システムの外側に飛びだす、と原理原則
「システムの外側に飛びだす、つまり○川流にいえば別の地平にたって世の中を相対化し、ダイナミックに常識を揺り動かす、というのが冒険者の役割だが、政治の中心にいる人たちにこれをやられると社会がものすごく混乱するだけである。」
この一連のtweetは角幡氏にしかできない言い方です.うらやましいと思うと同時に,ちょっと救われた気持ちにもなりました.https://twitter.com/kakuhatayu…/status/1401005790501081090
数年前の東大総長の入学式の式辞の中に『知のプロフェッショナルになるためには,「原理原則や根本にたちかえって考える素養」が必要』という新入生へのメッセージがありました.私は自分の授業の中でこの言葉を引用して,学生のみなさにんは「原理原則で考えて」と毎日のように言ってきています.科学には,そうした「立ち返るべき原理原則や根本原理」がちゃんとありますし,そもそも,日本国憲法の遵守,倫理の尊重という人間としての大きな原則がありますから,アカデミアではしごく当然のことをしているに過ぎません.
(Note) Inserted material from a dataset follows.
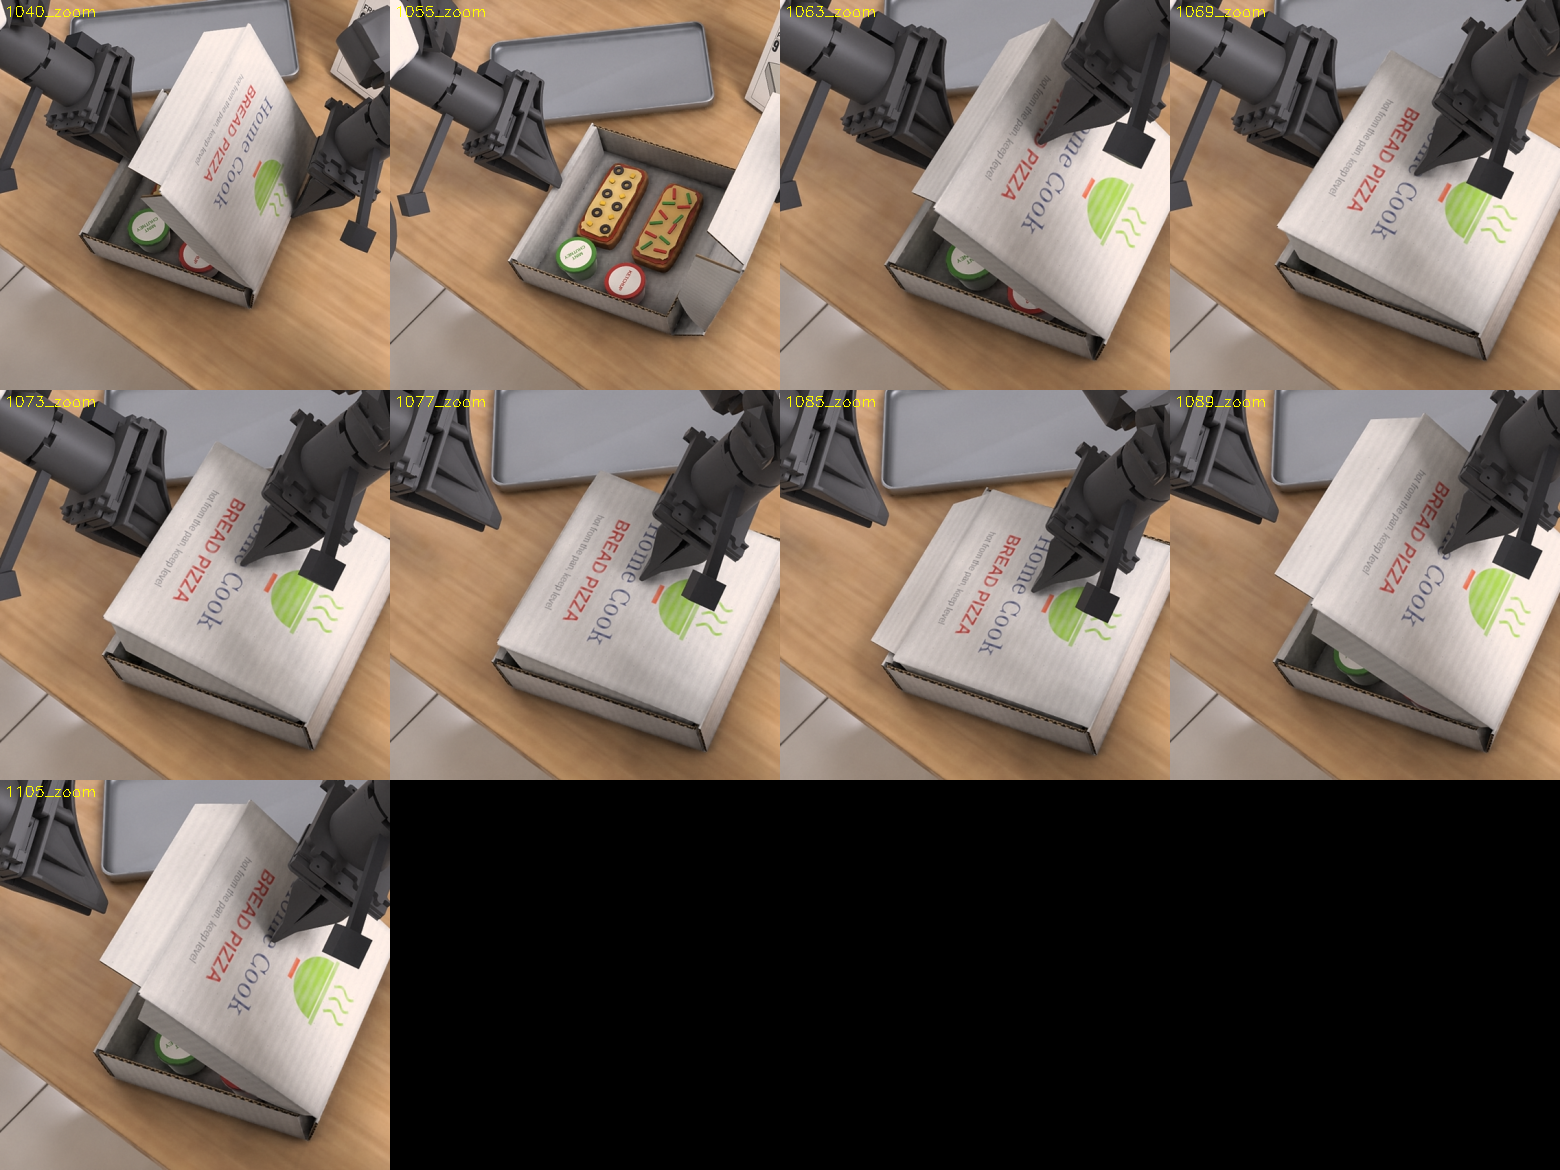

一方,その目の前で現政権は,原理原則をまったく無視した政治を繰り広げています.「反・知性主義」「記録を残さない隠蔽・改ざん主義」「学術会議問題」「ネポティズム」など,枚挙にいとまはありません.しかもこの状況がもう8年も続いてしまったので,学生の皆さんにとっては学びの期間のほぼ全ての期間となってしまい,これはもうとりかえしがつかないところまできてしまいました.
そうすると,大学で教えている原理原則が,たんなる建前としか学生はみてくれないのではないか,という心配がおきてしまうのです.本来お手本となるべき政府が,原理原則破りをしてくれているので,学生に教えるときには「あれは例外だからまねしないでね」といちいち断らないといけなくなっています.私たち大人にとっては,原理原則が普通だった時代をあるていど知っていますから,よけいにそれが残念なのです.
一方で「探検と冒険」を標榜し「地平線報告会」にも参加するゼミを主催していると,角幡氏がいうような「システムの外側に飛びだす(つまり○川流にいえば)別の地平にたって世の中を相対化し、ダイナミックに常識を揺り動かす」という冒険者の役割への理解と実践にも挑戦してほしいな,というメッセージをゼミ生たちに発信しつづけていることにもなります.これはある意味では「原理原則や根本」のしがらみからの解放をアジッていることにもなっているわけです.それで今回の○川氏のこの発言.「これはますます困ったことになったな」と思っていた矢先に,当の角幡氏自身がこうつぶやいてくれたことは,本当に救われた気持ちになりました.
この角幡氏の一連のtweetは,何重かのねじれ構造になっていますから,ゼミ生にダイレクトに提示すると,ねじれのどこかで迷子になっていまうか,へんにねじれたままあっちの水平にいってしまう危険性があります.それほどまでに,今の学生は飼い慣らされてしまっています.この複雑な状況をゼミ生たちにどう伝えたらよいか,次のゼミまでの宿題ができてしまいました.